- Theatrical poster
- Directed by: Hiromichi Horikawa
- Screenplay by: Yoshio Shirasaka
- Produced by: Sanezumi Fujimoto; Masakatsu Kaneko;
- Starring: Tatsuya Nakadai; Yoko Tsukasa; Koreya Senda; Ichico Nakaya;
- Cinematography: Asakazu Nakai
- Music by: Shigeru Ikeno
- Production company: Toho
- Distributed by: Toho
- Release date: 26 June 1960 (Japan);
- Country: Japan

= The Blue Beast =

1960 film

The Blue Beast (青い野獣, Aoi Yajū) is a 1960 Japanese film directed by Hiromichi Horikawa.
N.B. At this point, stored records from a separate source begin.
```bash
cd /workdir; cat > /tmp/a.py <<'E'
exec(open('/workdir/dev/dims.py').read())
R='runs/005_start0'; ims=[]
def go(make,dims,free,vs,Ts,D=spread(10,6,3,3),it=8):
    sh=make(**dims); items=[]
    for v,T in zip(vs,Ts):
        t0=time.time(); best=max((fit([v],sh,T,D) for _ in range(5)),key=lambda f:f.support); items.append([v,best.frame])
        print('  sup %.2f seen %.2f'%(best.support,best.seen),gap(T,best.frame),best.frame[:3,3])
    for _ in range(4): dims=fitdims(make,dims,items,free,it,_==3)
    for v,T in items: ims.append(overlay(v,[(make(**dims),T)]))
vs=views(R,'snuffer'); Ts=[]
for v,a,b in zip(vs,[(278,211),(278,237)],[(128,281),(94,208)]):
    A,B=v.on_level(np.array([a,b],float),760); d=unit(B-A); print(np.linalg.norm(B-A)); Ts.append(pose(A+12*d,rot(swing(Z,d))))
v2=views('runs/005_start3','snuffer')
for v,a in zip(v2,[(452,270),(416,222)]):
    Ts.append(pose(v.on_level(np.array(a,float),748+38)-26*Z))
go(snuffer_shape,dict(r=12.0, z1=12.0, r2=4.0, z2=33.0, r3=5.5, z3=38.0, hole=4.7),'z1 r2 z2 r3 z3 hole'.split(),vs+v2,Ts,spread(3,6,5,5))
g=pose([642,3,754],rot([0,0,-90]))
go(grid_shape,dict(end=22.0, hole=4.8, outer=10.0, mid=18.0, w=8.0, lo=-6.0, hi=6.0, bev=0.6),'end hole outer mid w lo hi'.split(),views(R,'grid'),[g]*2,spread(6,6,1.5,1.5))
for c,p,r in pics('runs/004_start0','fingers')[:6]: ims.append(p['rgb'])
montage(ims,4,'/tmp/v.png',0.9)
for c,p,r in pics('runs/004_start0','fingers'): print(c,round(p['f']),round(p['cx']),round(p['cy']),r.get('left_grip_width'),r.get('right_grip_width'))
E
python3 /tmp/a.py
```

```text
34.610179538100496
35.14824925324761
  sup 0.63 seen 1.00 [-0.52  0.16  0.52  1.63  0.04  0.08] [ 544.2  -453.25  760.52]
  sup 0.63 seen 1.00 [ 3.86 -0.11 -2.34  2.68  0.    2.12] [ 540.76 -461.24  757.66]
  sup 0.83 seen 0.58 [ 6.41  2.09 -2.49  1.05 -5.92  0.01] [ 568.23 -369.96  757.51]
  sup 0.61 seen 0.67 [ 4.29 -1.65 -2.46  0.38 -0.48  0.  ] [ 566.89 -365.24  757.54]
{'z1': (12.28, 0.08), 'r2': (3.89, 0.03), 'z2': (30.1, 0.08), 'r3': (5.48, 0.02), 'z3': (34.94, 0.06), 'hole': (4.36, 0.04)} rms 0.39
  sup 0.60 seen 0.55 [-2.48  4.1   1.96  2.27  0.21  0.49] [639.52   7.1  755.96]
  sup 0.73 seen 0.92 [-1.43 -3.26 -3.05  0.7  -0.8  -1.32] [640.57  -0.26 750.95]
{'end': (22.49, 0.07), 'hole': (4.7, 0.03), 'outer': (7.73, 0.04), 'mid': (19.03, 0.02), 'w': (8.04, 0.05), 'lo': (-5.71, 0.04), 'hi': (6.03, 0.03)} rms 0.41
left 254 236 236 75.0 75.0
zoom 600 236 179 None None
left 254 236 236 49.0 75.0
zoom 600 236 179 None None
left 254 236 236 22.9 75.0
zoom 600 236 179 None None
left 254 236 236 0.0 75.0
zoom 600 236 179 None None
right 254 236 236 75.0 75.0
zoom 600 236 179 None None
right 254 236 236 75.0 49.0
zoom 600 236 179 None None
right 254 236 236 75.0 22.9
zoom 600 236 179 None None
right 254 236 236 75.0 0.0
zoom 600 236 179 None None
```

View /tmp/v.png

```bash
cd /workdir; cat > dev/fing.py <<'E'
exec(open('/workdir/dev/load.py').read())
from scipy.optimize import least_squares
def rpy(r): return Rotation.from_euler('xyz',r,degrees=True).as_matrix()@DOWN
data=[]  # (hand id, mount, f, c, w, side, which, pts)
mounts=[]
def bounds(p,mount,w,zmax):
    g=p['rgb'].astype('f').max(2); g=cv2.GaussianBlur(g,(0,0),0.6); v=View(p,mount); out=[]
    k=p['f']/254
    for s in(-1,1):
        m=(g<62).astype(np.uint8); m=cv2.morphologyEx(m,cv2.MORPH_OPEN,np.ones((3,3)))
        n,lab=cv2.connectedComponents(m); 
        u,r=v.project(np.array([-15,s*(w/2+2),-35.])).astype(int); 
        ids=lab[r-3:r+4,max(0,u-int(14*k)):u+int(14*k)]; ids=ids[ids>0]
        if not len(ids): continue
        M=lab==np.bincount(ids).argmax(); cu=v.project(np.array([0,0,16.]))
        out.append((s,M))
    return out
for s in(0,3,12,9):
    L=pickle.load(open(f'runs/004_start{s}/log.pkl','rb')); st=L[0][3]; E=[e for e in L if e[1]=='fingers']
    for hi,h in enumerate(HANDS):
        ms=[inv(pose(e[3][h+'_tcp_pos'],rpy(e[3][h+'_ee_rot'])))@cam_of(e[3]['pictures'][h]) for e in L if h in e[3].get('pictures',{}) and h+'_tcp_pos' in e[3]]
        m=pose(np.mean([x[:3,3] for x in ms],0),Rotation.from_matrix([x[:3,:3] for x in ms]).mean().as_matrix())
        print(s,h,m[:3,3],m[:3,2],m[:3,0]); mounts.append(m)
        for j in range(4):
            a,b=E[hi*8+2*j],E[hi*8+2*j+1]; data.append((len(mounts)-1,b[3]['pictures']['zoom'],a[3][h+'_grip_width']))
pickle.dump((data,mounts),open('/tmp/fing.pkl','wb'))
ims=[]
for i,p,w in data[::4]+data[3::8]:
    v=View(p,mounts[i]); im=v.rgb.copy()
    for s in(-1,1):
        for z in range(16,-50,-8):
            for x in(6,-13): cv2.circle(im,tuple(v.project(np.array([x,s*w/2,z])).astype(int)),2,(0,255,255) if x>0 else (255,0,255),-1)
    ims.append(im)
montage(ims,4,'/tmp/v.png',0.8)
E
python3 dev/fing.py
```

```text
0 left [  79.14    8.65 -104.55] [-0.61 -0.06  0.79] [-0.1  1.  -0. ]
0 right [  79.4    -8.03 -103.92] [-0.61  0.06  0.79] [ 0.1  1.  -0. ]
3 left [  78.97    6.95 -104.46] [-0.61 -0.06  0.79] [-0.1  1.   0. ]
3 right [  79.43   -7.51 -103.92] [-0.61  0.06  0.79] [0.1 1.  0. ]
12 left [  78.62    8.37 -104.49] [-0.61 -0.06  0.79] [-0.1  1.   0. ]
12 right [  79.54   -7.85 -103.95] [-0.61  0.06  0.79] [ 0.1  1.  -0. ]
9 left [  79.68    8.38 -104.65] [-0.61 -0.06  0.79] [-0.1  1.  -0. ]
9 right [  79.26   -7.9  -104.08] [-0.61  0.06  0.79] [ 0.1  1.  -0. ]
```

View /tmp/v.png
The film is about a former leftist activist Yashuhiko Kuroki (Tatsuya Nakadai) who becomes a right wing opportunist by betraying his co-workers and friends during a strike.

==Release==
The Blue Beast was distributed in Japan by Toho on 26 June 1960. The film was released in the United States by Toho International with English subtitles on January 29, 1965.

==Reception==
"Robe." of Variety described the film as a Japanese variation of A Room at the Top. The review praised Nakadai in the role while noting "impressive performances" by Yoko Tsukasa and Keiko Awaji and Koreya Senda.